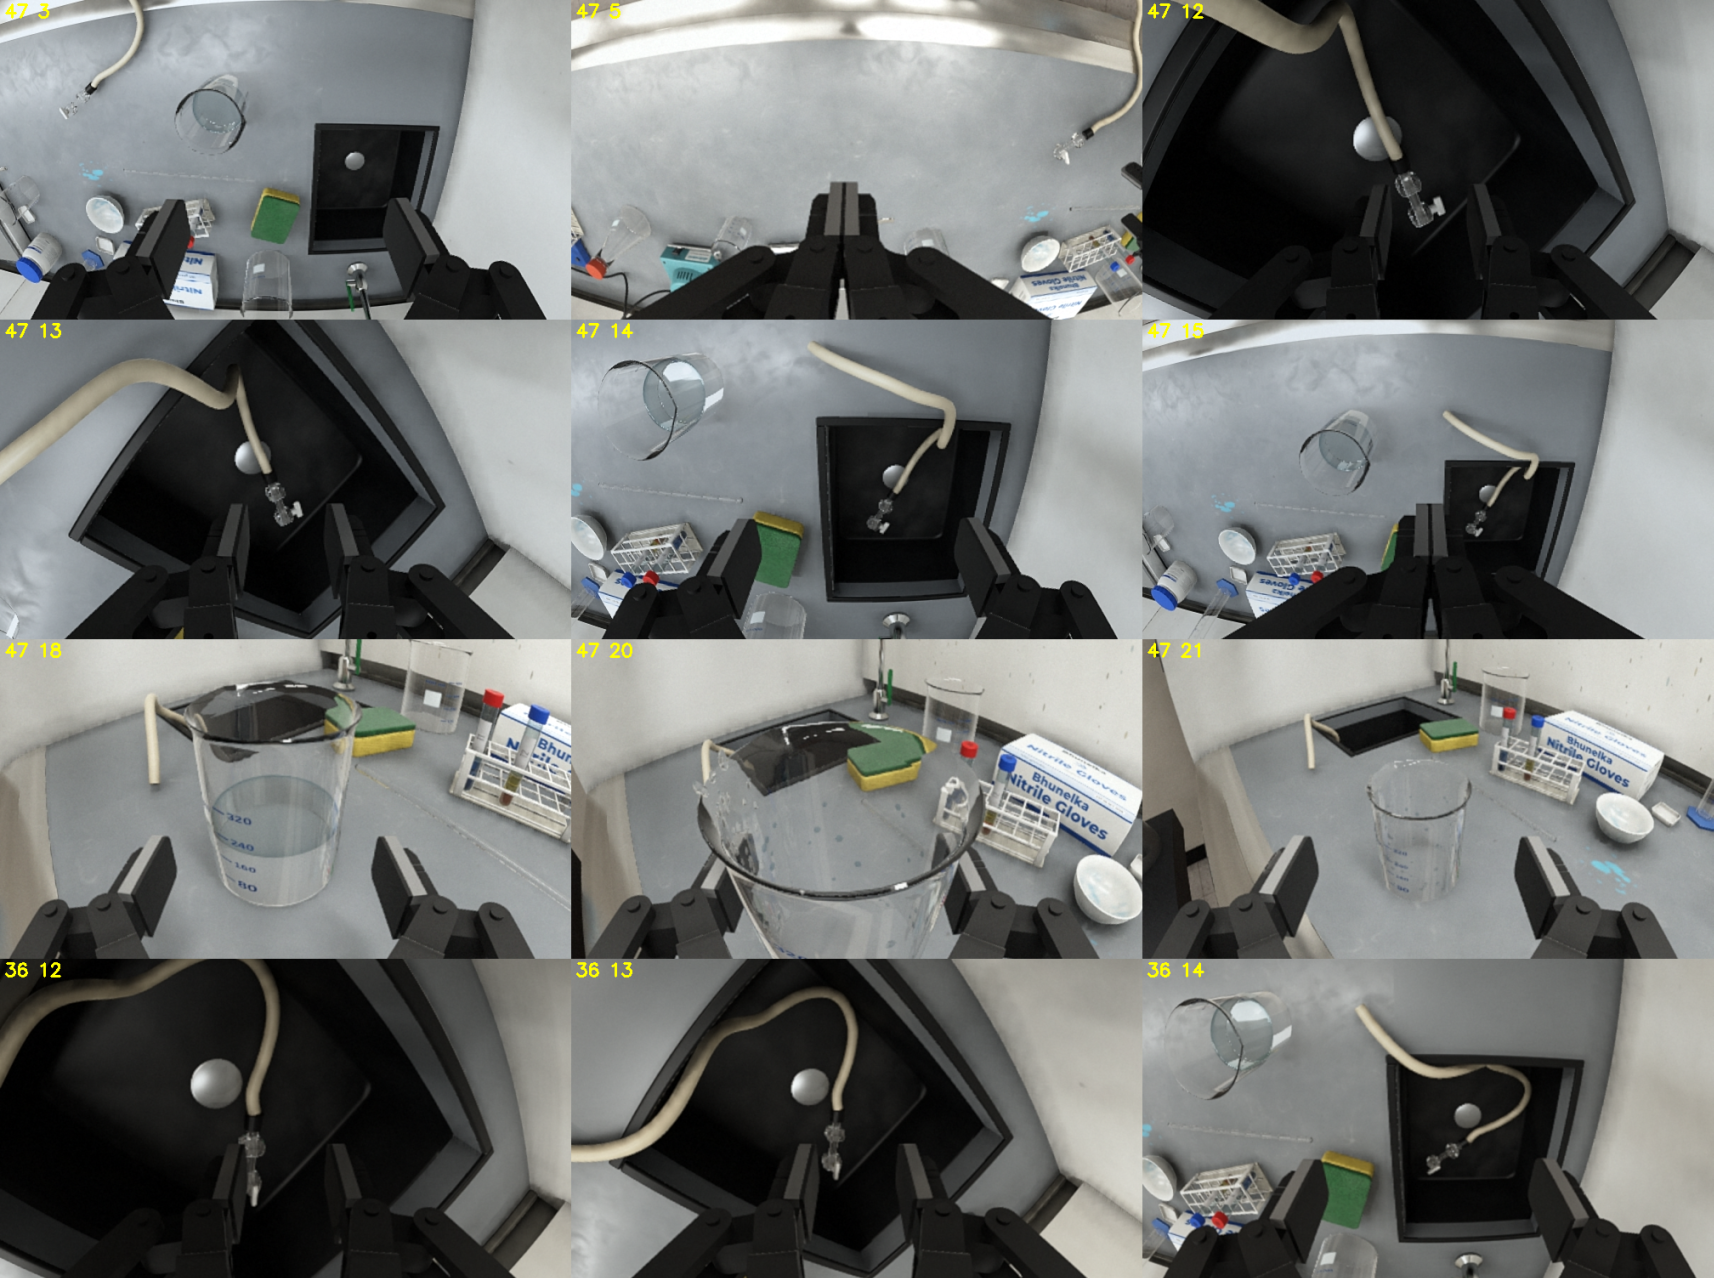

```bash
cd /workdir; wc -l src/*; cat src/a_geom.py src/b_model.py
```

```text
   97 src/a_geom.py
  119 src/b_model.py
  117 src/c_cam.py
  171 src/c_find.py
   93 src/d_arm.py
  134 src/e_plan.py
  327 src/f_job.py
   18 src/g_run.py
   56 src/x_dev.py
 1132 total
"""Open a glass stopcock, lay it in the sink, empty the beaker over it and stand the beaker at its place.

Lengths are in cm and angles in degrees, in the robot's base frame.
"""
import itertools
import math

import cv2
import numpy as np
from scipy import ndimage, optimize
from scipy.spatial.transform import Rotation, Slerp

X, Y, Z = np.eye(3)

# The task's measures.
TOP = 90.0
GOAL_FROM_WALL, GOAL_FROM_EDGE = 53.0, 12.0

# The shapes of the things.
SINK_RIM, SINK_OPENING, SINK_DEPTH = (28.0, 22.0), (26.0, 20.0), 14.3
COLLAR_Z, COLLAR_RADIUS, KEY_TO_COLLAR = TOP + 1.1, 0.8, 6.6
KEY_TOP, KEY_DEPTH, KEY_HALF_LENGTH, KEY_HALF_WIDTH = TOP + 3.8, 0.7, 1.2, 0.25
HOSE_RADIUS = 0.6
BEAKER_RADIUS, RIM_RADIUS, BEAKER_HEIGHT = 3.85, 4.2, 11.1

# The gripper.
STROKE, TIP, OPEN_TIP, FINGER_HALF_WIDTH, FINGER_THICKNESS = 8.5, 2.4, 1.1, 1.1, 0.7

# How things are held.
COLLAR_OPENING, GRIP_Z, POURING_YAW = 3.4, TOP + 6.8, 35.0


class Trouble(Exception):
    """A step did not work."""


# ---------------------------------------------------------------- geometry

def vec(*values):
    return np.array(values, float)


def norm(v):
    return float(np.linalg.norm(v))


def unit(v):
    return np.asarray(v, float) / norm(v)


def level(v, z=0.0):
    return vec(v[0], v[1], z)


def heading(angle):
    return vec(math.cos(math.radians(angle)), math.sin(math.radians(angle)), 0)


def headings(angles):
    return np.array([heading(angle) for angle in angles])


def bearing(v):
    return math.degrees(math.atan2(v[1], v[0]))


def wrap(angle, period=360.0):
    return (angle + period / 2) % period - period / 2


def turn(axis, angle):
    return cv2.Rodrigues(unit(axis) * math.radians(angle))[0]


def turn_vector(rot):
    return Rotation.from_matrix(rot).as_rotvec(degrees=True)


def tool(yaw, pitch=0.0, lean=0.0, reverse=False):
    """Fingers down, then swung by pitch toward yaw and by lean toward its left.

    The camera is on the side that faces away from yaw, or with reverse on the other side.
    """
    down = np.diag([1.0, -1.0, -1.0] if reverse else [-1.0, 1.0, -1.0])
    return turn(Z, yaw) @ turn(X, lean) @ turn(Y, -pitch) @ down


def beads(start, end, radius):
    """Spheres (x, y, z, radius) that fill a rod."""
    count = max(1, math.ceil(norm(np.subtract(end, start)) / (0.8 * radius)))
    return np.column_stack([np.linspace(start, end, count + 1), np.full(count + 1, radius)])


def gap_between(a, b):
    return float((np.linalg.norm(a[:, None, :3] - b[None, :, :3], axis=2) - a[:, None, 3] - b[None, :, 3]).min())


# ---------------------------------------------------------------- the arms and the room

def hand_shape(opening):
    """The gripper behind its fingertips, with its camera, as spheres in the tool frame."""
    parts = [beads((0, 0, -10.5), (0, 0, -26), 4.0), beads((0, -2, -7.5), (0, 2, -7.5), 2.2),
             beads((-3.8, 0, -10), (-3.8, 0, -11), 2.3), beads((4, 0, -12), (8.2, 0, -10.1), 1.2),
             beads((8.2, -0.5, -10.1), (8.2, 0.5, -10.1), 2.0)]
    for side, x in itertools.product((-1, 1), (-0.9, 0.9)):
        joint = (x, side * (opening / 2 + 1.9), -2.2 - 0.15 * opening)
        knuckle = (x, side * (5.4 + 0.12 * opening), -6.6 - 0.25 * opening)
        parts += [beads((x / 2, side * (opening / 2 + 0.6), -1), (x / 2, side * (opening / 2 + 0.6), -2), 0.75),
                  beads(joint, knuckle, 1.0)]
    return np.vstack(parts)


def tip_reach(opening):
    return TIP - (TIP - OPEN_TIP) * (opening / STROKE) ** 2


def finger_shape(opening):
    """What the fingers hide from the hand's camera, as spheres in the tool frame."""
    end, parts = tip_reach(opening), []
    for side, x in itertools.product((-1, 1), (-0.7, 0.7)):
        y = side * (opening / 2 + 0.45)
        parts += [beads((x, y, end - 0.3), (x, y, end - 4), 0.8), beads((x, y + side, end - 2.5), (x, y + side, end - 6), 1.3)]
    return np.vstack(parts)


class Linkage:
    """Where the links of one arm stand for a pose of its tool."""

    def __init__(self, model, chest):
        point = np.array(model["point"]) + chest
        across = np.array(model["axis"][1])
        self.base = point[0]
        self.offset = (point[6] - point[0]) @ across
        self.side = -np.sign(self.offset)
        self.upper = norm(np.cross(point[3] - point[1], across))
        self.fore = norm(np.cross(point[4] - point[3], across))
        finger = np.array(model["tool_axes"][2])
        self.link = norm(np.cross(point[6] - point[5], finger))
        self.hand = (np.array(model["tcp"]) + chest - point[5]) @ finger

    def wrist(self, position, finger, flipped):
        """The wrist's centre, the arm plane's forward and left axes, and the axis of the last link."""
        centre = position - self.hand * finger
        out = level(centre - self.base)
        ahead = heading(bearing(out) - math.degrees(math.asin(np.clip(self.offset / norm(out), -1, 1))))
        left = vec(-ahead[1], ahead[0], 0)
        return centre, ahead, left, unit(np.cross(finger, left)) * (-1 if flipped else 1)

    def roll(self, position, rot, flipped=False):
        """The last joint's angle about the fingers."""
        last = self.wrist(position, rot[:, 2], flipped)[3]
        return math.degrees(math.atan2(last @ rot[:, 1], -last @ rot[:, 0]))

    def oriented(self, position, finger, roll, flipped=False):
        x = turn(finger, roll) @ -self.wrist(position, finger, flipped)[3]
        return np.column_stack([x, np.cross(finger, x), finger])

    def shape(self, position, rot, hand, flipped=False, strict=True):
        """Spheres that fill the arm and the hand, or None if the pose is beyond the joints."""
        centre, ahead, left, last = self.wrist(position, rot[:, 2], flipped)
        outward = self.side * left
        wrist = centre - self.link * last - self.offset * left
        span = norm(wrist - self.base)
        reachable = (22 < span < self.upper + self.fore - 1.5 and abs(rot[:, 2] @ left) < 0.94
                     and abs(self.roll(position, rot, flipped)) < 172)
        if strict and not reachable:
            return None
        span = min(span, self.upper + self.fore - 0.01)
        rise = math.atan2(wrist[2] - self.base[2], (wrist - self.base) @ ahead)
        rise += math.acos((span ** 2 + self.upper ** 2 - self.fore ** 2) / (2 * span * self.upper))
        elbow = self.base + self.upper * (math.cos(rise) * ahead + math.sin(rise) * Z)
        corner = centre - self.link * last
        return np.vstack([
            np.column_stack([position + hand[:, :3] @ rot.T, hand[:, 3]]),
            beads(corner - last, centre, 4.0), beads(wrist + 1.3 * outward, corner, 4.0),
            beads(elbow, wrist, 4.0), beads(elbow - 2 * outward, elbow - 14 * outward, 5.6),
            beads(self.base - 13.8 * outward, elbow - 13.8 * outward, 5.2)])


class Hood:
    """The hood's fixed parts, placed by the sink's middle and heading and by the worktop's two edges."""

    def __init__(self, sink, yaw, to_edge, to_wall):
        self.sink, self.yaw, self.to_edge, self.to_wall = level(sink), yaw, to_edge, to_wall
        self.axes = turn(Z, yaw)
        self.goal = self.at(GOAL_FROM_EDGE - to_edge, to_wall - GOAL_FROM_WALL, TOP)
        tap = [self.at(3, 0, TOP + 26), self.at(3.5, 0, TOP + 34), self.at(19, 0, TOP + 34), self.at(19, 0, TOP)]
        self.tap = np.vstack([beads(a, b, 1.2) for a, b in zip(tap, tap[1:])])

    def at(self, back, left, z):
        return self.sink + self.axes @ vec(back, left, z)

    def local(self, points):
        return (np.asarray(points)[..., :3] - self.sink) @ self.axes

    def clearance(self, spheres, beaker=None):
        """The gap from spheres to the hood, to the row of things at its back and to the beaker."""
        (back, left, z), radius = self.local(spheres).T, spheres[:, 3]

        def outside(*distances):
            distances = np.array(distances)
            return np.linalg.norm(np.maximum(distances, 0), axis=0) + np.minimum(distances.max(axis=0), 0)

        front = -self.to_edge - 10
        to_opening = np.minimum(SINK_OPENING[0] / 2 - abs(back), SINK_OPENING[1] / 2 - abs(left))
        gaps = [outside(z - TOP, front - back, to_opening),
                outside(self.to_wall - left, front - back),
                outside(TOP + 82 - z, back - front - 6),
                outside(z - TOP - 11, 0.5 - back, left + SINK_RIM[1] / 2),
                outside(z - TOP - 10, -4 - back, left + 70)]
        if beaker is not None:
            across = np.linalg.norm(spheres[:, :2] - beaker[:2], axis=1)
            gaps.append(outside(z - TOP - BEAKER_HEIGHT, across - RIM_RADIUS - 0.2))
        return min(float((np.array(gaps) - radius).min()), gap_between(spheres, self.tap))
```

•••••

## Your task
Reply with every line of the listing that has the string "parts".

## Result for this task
    parts = [beads((0, 0, -10.5), (0, 0, -26), 4.0), beads((0, -2, -7.5), (0, 2, -7.5), 2.2),
        parts += [beads((x / 2, side * (opening / 2 + 0.6), -1), (x / 2, side * (opening / 2 + 0.6), -2), 0.75),
    return np.vstack(parts)
    end, parts = tip_reach(opening), []
        parts += [beads((x, y, end - 0.3), (x, y, end - 4), 0.8), beads((x, y + side, end - 2.5), (x, y + side, end - 6), 1.3)]
    return np.vstack(parts)
    """The hood's fixed parts, placed by the sink's middle and heading and by the worktop's two edges."""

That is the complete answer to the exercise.